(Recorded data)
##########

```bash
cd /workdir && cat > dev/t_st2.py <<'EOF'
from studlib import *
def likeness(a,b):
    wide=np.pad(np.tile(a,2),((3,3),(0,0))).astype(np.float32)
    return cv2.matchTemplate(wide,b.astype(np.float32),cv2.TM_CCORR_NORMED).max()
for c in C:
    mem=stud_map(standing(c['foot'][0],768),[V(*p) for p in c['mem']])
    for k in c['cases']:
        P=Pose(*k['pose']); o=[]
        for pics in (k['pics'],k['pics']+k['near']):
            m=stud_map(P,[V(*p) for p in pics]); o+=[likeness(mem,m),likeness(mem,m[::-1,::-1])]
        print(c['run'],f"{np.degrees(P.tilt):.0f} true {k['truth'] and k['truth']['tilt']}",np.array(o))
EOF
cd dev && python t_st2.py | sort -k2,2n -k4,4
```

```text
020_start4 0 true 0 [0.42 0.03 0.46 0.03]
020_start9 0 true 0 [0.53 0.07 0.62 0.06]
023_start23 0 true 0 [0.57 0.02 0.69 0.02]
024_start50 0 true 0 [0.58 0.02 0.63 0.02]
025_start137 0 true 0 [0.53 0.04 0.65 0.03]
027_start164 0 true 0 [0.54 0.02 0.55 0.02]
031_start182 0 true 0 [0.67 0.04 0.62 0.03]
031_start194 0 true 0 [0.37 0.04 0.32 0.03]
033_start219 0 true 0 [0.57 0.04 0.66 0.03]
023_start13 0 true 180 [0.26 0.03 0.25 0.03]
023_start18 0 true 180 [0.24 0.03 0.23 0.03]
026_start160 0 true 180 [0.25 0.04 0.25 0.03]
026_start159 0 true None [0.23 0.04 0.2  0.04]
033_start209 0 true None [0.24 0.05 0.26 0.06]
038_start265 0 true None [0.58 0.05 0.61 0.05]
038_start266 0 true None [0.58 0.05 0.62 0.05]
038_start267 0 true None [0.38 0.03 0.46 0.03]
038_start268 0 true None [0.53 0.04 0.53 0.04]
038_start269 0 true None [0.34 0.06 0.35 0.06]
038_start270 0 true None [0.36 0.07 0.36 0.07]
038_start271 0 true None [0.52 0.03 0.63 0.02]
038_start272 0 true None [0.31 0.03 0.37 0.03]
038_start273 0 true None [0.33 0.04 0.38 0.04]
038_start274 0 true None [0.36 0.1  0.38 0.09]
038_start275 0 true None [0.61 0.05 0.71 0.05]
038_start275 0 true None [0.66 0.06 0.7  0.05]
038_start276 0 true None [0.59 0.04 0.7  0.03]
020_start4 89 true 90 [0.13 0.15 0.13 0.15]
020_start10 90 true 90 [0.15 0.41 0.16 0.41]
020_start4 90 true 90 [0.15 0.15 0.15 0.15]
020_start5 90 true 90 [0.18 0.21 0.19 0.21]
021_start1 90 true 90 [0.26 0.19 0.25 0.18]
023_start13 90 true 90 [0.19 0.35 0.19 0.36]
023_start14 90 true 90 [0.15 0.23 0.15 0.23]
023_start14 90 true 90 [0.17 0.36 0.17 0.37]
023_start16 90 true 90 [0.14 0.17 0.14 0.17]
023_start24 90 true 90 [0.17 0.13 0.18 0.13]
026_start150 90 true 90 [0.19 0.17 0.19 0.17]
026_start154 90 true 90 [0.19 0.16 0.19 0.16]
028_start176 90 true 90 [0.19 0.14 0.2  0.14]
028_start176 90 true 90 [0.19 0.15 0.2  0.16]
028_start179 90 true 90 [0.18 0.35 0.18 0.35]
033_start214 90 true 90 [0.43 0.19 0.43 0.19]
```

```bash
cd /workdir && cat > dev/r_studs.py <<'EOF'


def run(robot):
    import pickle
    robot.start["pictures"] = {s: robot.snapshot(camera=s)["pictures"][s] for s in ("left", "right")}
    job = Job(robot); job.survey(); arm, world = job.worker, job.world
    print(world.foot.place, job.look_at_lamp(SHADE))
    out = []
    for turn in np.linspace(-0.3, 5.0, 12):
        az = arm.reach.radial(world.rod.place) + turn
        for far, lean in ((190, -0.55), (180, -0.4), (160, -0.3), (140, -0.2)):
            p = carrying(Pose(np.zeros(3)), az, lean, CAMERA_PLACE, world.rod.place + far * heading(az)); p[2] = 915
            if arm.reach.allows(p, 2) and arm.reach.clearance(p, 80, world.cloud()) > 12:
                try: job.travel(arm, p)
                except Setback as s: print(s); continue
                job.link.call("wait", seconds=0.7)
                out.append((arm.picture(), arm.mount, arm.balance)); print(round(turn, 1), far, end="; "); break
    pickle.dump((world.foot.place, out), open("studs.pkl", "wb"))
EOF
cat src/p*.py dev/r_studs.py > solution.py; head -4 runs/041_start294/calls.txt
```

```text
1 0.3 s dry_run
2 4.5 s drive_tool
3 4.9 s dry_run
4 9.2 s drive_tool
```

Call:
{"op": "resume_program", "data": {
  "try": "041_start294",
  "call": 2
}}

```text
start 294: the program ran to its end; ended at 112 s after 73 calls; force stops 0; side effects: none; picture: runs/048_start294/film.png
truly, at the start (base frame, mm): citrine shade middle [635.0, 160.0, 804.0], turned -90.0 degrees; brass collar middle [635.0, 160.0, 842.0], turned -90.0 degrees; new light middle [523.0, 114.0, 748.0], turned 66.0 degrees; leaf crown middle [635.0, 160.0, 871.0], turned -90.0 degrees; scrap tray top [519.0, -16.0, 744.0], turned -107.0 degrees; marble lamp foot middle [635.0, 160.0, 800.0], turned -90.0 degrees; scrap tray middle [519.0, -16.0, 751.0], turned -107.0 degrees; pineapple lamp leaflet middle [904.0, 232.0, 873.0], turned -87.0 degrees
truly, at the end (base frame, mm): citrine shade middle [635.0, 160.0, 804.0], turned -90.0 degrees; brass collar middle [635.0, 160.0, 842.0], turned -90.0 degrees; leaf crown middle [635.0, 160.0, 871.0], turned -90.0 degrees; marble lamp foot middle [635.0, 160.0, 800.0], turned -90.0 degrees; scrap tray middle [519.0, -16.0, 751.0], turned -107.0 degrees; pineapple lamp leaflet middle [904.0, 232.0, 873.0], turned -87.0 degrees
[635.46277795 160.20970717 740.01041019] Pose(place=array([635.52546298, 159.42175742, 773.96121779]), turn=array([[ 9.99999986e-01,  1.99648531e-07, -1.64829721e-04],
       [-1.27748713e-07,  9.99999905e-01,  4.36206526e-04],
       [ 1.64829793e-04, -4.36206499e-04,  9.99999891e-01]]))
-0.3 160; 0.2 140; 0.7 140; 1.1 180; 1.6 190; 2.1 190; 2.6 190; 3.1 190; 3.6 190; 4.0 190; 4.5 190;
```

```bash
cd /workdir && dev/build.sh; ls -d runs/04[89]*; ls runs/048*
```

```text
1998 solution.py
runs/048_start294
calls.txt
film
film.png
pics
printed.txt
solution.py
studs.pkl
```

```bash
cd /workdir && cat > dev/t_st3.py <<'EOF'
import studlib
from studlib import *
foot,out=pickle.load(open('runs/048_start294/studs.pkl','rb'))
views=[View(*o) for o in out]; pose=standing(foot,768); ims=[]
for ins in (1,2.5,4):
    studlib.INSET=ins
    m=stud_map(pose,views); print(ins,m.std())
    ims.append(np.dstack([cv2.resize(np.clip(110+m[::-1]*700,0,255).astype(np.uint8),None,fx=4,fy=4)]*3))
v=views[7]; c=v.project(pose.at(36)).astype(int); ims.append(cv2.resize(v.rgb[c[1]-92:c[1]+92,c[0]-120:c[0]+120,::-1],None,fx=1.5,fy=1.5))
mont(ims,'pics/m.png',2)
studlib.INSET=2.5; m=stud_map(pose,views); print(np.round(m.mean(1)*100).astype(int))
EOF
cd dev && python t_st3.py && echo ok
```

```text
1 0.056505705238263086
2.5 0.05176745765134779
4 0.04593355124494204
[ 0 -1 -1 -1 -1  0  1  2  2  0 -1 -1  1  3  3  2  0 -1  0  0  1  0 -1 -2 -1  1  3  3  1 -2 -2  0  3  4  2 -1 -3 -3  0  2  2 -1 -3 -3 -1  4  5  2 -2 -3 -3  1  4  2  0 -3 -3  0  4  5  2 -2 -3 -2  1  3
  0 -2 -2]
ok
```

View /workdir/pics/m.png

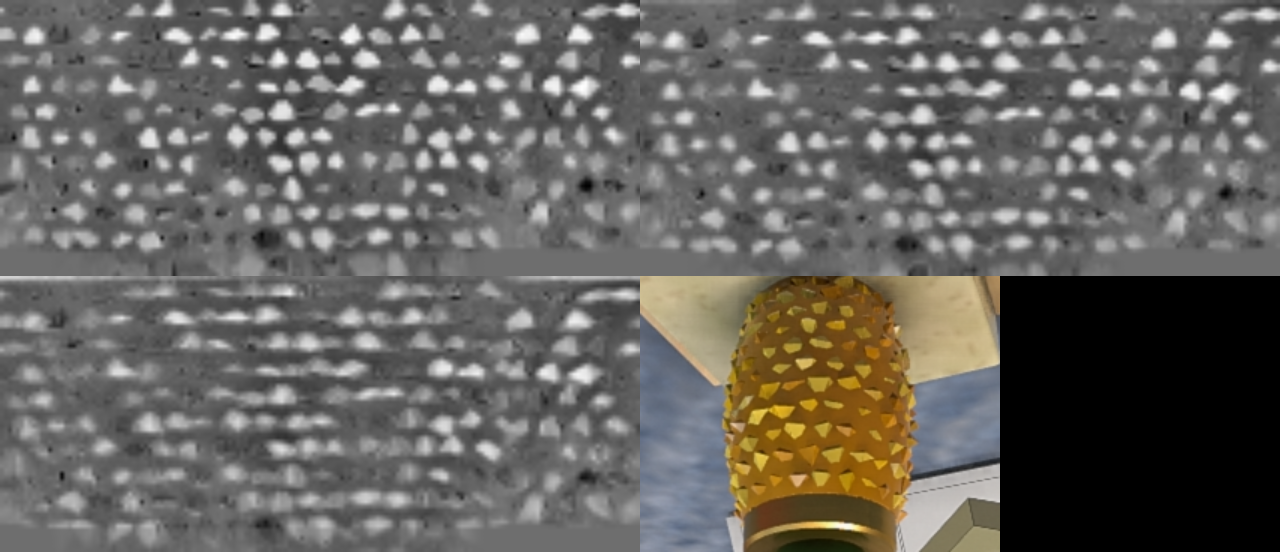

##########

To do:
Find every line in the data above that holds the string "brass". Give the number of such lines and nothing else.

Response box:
2